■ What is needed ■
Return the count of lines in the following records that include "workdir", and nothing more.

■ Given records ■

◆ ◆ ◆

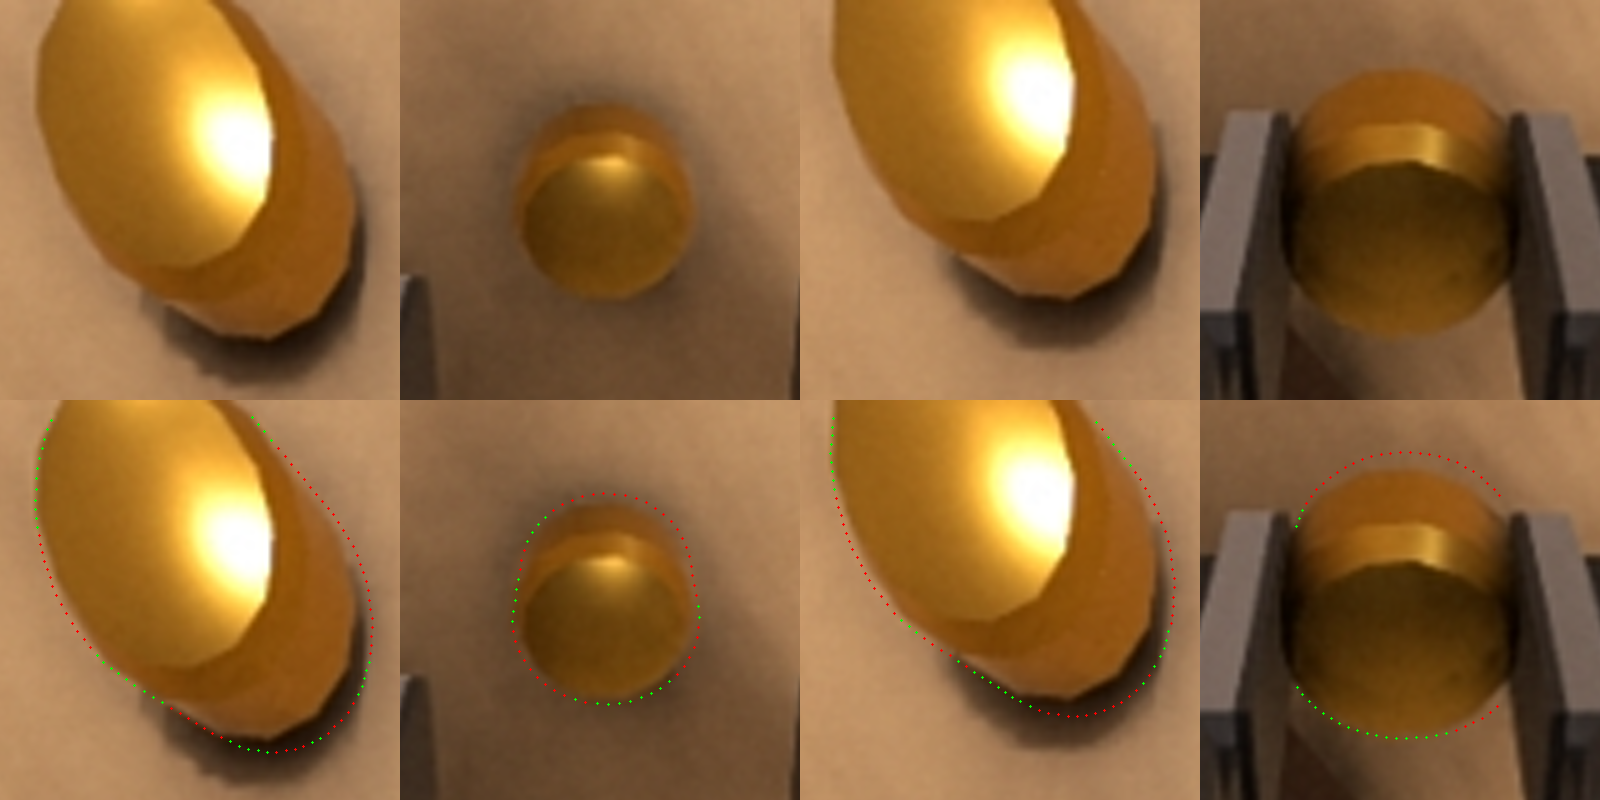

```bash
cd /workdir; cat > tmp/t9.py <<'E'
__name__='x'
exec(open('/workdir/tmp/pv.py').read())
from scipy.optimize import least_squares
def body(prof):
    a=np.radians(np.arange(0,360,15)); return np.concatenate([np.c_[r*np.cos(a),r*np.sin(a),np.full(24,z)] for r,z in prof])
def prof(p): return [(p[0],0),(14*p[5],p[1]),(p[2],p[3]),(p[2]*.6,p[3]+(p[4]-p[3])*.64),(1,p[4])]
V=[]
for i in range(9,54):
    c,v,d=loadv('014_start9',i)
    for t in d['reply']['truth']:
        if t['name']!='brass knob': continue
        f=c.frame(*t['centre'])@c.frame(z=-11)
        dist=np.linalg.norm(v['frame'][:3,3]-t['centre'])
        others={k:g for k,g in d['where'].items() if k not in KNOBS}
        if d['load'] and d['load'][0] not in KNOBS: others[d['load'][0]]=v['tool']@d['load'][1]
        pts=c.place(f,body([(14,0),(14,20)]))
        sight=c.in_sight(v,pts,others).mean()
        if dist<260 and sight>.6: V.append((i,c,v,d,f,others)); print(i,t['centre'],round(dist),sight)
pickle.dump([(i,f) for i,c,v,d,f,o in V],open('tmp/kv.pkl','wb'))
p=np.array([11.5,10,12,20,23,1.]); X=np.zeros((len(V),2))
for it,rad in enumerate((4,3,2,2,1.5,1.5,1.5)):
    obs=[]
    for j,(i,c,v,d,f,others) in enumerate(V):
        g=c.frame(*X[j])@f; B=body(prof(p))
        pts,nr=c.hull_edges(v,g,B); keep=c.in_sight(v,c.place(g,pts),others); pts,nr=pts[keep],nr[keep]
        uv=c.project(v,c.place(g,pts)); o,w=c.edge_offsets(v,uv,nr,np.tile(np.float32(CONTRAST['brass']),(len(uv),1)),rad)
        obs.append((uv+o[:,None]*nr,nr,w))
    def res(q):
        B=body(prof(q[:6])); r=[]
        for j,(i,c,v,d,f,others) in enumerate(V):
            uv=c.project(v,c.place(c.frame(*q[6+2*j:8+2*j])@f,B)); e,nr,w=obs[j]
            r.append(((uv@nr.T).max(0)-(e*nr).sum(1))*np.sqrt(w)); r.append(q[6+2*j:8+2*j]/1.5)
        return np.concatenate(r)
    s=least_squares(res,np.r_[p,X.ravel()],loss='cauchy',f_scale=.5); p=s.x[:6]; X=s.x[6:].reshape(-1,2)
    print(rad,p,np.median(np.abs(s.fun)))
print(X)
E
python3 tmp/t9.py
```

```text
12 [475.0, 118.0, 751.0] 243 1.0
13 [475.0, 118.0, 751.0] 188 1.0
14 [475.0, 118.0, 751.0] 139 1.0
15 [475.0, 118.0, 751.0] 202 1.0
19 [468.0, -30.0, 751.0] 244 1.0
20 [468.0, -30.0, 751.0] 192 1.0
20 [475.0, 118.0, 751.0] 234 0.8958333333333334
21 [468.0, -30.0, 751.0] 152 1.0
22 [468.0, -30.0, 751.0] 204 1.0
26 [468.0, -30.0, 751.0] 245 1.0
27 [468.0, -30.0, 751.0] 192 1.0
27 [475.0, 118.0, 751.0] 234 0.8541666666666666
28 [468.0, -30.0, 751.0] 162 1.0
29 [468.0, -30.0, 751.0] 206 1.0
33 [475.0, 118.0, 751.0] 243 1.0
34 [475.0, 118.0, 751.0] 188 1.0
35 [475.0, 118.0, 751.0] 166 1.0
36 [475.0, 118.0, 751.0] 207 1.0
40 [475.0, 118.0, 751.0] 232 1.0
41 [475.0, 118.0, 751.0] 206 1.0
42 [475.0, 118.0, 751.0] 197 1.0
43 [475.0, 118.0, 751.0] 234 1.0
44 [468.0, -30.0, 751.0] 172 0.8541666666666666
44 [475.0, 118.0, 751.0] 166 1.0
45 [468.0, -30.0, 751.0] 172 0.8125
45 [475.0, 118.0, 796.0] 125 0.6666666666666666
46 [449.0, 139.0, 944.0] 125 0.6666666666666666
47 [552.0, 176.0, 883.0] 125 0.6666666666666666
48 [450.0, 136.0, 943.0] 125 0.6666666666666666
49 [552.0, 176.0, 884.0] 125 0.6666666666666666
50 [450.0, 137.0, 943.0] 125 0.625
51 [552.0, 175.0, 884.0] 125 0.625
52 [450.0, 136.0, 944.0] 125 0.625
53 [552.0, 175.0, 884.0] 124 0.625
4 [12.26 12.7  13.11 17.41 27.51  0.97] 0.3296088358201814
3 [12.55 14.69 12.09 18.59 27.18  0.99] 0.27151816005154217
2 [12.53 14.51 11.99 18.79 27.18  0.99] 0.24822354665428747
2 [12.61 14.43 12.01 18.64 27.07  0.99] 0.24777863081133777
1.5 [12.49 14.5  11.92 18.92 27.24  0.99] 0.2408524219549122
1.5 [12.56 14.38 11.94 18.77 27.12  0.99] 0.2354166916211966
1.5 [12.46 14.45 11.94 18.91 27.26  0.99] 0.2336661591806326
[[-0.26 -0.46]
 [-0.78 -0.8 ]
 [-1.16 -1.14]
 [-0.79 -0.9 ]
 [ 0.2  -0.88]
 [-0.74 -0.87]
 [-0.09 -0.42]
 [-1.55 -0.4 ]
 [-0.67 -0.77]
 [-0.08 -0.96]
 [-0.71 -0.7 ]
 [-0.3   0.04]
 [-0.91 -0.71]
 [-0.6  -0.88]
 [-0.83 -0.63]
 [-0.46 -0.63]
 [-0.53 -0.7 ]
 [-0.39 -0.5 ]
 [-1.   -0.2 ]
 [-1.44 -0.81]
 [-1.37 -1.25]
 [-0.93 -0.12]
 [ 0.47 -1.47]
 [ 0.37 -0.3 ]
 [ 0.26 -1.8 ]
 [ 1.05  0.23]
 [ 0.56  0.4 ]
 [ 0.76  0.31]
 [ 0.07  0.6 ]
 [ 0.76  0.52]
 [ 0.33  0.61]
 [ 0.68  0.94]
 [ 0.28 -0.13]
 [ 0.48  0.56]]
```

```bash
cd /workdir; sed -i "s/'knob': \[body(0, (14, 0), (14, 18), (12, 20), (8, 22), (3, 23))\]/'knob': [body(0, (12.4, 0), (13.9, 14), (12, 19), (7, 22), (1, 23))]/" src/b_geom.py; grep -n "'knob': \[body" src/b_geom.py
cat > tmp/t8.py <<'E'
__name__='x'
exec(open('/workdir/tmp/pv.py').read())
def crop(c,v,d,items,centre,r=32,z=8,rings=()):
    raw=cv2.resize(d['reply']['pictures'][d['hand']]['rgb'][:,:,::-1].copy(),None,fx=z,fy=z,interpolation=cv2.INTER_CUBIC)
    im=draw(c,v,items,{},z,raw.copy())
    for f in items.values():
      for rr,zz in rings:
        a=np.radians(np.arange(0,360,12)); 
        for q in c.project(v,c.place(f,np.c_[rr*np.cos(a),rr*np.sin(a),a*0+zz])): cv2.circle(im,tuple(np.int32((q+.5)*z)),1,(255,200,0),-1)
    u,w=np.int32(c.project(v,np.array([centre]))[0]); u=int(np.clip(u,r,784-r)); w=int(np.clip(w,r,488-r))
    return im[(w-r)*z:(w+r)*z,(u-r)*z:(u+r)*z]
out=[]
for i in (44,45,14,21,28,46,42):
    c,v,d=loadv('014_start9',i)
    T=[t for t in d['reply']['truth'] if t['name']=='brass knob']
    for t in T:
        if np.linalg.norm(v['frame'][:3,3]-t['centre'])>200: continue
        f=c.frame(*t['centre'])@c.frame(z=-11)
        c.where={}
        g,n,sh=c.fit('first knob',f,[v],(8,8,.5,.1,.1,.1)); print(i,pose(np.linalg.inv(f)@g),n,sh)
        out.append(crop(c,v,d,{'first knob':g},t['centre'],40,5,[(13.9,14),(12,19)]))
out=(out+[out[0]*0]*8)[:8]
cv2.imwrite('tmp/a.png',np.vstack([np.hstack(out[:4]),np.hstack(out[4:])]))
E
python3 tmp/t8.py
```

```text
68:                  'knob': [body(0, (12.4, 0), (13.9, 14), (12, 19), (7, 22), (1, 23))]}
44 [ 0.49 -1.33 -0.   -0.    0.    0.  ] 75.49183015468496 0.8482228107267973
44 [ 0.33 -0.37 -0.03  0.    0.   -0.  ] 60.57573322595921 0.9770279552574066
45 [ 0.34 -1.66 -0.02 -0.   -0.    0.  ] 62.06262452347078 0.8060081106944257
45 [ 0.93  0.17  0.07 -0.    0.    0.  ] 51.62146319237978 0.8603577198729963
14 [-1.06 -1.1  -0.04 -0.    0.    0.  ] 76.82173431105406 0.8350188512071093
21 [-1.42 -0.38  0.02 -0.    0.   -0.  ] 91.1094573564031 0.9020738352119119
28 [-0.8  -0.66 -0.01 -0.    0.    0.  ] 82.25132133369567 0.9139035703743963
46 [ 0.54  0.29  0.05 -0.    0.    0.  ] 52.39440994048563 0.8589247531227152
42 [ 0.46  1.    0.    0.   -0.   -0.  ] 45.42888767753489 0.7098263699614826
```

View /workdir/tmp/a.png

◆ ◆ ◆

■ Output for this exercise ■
5